How are DLL overrides done in winecfg?
Hiji
Open winecfg (obviously ;-) ) and then on the first tab, if you want to make the override for only a particular application, click the "Add application" button, browse to the *.exe in question, and select it.
It will now appear in the list, and if you select (highlight) it, when you go to the next tab, you will see that the titlebar now says "Wine configuration for [your app]".
If you want the settings to be default, then just leave "Default settings" selected when you go to the "Libraries" tab.
In the "Libraries" tab, type the name of the dll you want to override in the only field that is available to you.
Choose what you want to do with the dll using the radio buttons, which will now become active, since they have a dll name to work with, then click the "Add Override for" (or something similar, my winecfg is in Dutch, because my desktop is in Dutch -- nice touch, btw, guys!), and the override will appear with the settings you chose.
Hit Apply to write the settings, and OK to exit the program, and you're done. The overrides should apply normally when you next run the application in question.
It works for me, anyway.
Hope this helps. Holly Ho
On 7/8/05, Hiji hijinio@yahoo.com wrote:
How are DLL overrides done in winecfg?
What may not be obvious is the "Applications" tab in winecfg is tied to the other tabs. We should probably add a sentence in the description of that tab to briefly explain it links to other ones (inc. "Graphics"). In fact, I'm procrastinating, so maybe I'll just try to submit a patch for that.
So if you want to change systemwide overrides:
1) Select "Default Settings" in the Applications tab. 2) Then move to the "Libraries" tab and enter the name of the DLL in "New override" box, such as "msi.dll" and click on "Add". 3) "Edit" the load order as necessary in the box below.

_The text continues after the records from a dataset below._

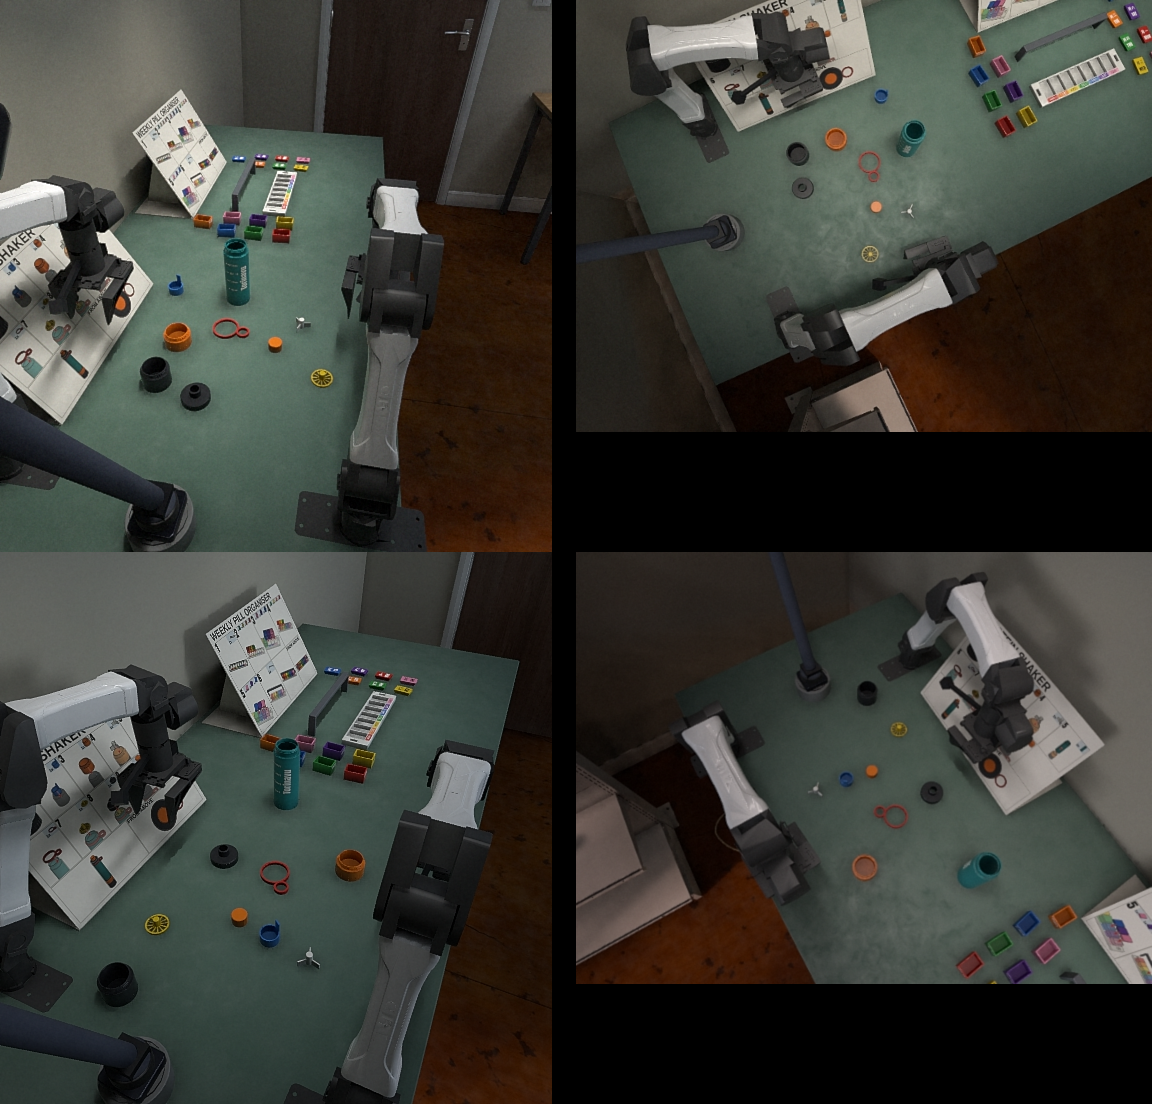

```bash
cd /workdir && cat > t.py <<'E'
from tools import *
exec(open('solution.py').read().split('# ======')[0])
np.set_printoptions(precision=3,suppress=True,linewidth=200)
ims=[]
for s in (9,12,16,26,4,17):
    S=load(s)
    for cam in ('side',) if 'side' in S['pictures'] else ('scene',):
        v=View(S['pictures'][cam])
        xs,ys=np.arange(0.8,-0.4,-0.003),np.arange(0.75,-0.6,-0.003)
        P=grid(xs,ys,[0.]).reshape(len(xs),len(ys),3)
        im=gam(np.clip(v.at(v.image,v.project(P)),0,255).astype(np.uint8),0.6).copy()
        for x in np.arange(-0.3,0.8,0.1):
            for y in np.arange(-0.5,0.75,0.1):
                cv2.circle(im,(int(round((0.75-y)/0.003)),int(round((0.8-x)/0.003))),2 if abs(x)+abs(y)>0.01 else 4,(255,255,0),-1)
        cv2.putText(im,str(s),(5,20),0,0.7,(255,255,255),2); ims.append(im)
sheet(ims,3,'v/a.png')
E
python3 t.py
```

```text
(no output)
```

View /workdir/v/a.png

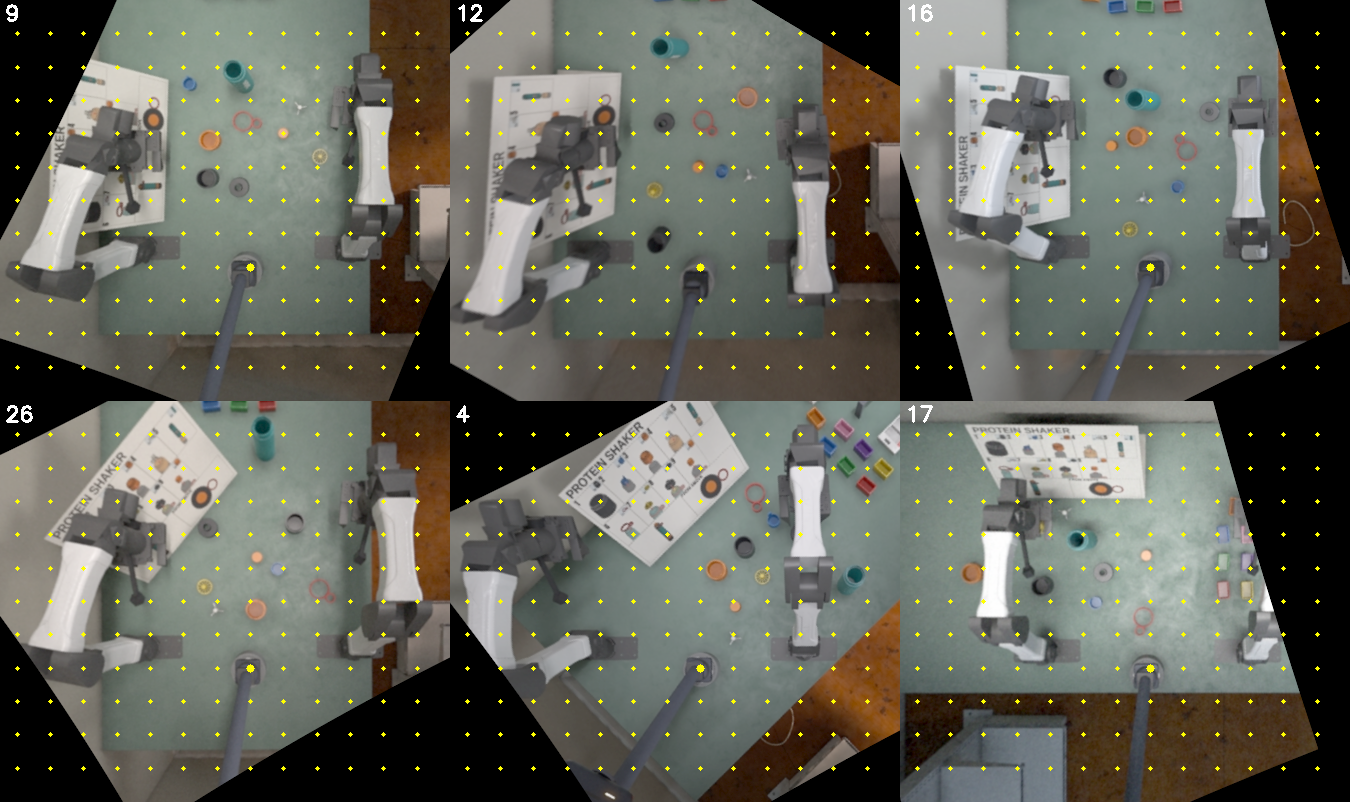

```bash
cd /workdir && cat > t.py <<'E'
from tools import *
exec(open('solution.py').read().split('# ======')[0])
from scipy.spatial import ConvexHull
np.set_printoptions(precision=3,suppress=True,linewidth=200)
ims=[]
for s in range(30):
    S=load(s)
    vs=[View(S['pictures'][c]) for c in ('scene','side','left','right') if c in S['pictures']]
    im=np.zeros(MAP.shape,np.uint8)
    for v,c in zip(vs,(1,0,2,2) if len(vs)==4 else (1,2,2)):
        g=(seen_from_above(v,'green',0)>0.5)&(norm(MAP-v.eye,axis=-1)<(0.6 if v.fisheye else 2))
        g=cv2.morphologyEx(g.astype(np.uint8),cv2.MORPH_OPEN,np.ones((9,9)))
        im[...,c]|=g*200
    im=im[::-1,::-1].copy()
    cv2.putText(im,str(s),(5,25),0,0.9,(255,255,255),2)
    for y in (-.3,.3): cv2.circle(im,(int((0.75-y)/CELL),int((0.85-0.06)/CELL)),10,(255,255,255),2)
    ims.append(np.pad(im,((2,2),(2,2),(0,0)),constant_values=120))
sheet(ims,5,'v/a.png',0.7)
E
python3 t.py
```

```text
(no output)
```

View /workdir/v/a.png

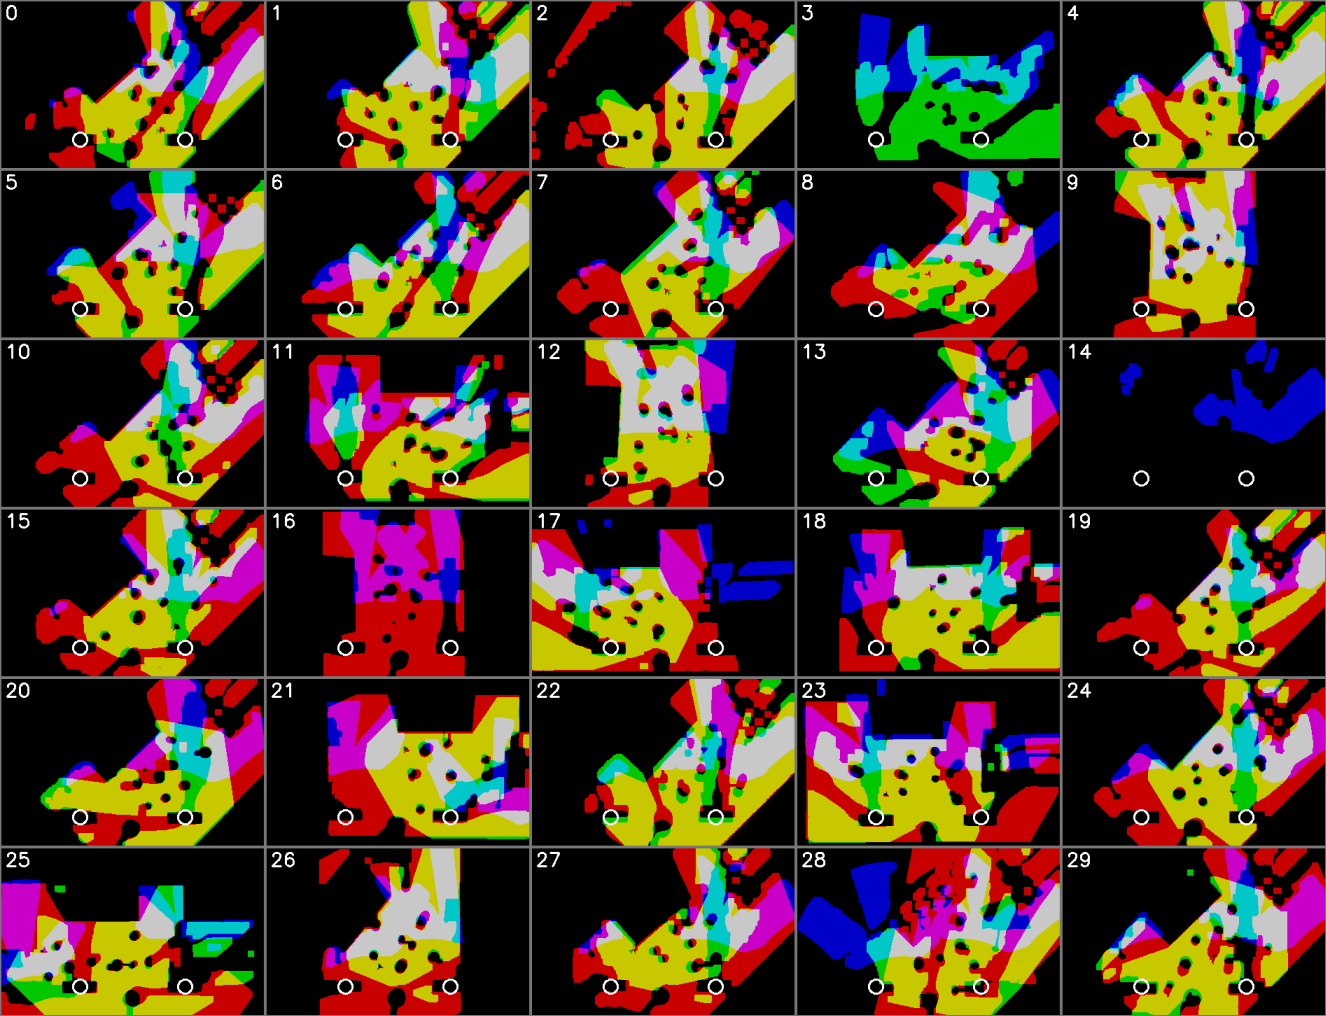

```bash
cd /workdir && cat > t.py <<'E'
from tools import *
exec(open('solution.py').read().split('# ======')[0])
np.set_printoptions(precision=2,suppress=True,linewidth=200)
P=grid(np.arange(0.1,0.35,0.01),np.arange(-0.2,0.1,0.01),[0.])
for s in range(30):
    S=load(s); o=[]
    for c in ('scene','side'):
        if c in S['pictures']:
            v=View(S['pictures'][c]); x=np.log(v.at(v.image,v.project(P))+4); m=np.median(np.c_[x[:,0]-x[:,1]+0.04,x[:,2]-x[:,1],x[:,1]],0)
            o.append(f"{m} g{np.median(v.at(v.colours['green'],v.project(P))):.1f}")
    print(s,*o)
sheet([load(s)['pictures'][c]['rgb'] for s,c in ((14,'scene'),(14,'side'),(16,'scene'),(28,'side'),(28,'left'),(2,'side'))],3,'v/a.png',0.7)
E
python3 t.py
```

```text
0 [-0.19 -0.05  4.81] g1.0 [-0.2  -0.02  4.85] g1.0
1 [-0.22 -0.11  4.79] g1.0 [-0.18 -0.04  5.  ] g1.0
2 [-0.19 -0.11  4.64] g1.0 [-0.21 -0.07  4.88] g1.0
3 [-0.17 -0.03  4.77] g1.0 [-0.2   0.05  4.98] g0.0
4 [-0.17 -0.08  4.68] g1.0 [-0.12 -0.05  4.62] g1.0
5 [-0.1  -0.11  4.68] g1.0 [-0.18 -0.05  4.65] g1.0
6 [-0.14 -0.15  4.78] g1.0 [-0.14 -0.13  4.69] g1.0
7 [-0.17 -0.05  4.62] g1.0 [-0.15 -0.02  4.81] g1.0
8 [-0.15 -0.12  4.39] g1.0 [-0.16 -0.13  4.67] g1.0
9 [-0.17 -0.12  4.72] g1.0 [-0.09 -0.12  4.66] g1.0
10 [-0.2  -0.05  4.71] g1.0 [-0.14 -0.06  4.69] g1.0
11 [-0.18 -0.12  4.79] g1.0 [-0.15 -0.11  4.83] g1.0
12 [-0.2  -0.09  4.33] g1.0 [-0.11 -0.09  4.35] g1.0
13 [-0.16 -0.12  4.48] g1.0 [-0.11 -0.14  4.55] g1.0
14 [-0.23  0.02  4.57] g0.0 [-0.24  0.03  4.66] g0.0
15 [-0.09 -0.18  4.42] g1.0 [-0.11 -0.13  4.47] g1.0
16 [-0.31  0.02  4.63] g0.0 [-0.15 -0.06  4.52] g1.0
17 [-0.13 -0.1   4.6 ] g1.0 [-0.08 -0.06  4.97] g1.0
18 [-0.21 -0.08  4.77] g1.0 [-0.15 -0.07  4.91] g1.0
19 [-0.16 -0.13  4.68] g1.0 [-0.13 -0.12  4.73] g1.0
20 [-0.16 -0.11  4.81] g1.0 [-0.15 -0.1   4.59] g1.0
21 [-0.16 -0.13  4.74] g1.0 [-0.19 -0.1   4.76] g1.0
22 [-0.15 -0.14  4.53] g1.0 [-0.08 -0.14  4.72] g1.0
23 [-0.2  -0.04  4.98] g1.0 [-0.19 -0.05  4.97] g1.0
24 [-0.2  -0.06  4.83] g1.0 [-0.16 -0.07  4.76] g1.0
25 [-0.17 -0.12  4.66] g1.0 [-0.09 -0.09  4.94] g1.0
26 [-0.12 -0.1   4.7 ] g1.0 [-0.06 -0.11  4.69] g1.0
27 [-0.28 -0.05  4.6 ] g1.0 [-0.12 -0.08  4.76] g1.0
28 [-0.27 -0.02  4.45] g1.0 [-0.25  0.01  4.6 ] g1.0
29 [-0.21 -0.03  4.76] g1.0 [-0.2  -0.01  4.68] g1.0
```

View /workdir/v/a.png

If you want to change the override for one application, "Add" the new application in the "Applications" tab, select it on that tab, and then move to "Libraries" to create an override. If you update to the latest CVS you'll see a different Libraries tab than what was in wine-20050628 and it follows what I described above. The layout is different in wine-20050628, but it's essentially the same concept.
-Brian
Brian Vincent wrote:
What may not be obvious is the "Applications" tab in winecfg is tied to the other tabs.
The current design is totally braindead from a usability standpoint:
* As you pointed out it's not very intuitive that selecting an item in the first tab affects the semantics of the other tabs (even if it would be documented).
* It's not clear which settings are global-only - we could disable the controls but it would still be confusing IMHO. Also the drives tab will probably never contain any per-app settings so we would have to disable the whole tab. Silly.
* All per-app settings really need exactly one more option - "don't override" (inherit from global). This is not doable with the current design.
I'll submit a preliminary patch (introducing the not yet configurable DSound settings) showing how I think this should be done later today.
Felix
On Sat, 09 Jul 2005 07:01:16 +0200, Felix Nawothnig wrote:
I'll submit a preliminary patch (introducing the not yet configurable DSound settings) showing how I think this should be done later today.
Felix and I talked this stuff over on IRC, I think we came to some understanding on where winecfg is going and why it's designed the way it is.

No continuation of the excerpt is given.